To get the 2013 OHI and future installments back on track, Lowndes and the OHI team started a multi-year project of assembling an “OHI toolbox” of free, open access software that participants in the project would use to make their workflow speedier and more uniform, and the data processing choices more transparent. The decision was initially driven “out of self-preservation, because we had a lot of deadlines and needed to be more efficient,” Lowndes said. Extensive supplementary documentation would be unnecessary because background information would be built into the system. The tools had to be free, they knew, because scientists who would want to use the OHI data and develop their own local measurements in some parts of the world could not afford pricier solutions.

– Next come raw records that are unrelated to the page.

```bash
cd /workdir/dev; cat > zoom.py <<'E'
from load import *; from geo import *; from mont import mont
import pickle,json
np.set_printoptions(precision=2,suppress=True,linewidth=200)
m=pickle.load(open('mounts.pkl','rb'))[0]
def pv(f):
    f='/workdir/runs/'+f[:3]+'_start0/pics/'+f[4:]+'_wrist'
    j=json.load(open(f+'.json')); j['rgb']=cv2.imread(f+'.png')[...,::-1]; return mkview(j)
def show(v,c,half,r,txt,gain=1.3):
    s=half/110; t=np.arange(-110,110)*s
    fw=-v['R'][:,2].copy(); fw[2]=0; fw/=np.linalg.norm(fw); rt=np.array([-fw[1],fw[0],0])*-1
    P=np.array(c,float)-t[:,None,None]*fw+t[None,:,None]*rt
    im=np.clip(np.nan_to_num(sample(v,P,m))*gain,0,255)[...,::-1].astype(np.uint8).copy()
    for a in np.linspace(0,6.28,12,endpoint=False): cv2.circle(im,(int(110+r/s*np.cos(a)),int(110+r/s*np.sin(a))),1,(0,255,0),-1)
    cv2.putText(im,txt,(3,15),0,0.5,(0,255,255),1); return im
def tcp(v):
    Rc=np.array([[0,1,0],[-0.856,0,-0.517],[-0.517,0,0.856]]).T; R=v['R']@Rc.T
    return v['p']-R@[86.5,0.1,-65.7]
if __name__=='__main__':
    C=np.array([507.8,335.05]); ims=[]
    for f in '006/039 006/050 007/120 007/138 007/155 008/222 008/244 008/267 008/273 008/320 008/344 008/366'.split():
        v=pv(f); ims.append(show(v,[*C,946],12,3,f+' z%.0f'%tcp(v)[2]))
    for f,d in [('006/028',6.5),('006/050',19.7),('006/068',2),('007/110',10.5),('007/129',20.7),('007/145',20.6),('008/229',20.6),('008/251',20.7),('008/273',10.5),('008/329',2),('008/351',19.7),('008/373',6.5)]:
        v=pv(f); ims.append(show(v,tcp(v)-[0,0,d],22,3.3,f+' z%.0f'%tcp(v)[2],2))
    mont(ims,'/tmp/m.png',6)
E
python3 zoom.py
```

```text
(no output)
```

The OHI team therefore settled on writing all their code in the programming language R and made sure that all the code directly documented every aspect of the data preparation. The models used to generate specific assessment scores within the OHI had originally been written in several languages because of differences in the underlying data; the team replaced all those programs with new ones in R. By using the GitHub repository for these software tools, they took advantage of its built-in version control systems to ensure better organization and naming of files.
“Coding not only provides a historic record of what happened. It’s reusable,” Lowndes said. “We have scripts that will download data from a URL, and then do to that data exactly what it did to the previous year’s.” Moreover, using the same tools across models can help with communicating how it was done. The setup of the OHI compels researchers to learn and follow good, consistent practices in data science, regardless of whether they were formally trained in it.
As a result of these procedural improvements, the OHI team was able to release its 2013 update on schedule and to follow up with three more annual updates. Results of the fifth OHI were announced last December. With each iteration and refinement in the procedures, the researchers found they could do better science in less time.
One quiet sign of the success of the open data science approach for the OHI is a note on the project’s website that the 2016 global ocean health assessment score of 71 had essentially not changed since 2013. (The 2012 score has also been reevaluated as 71.) Thanks to the transparent coding in the OHI procedures, researchers could easily recalculate the previous scores by the updated methods used in 2016. The general health of the ocean may not be noticeably improving year to year, but the handling of data for studying it is.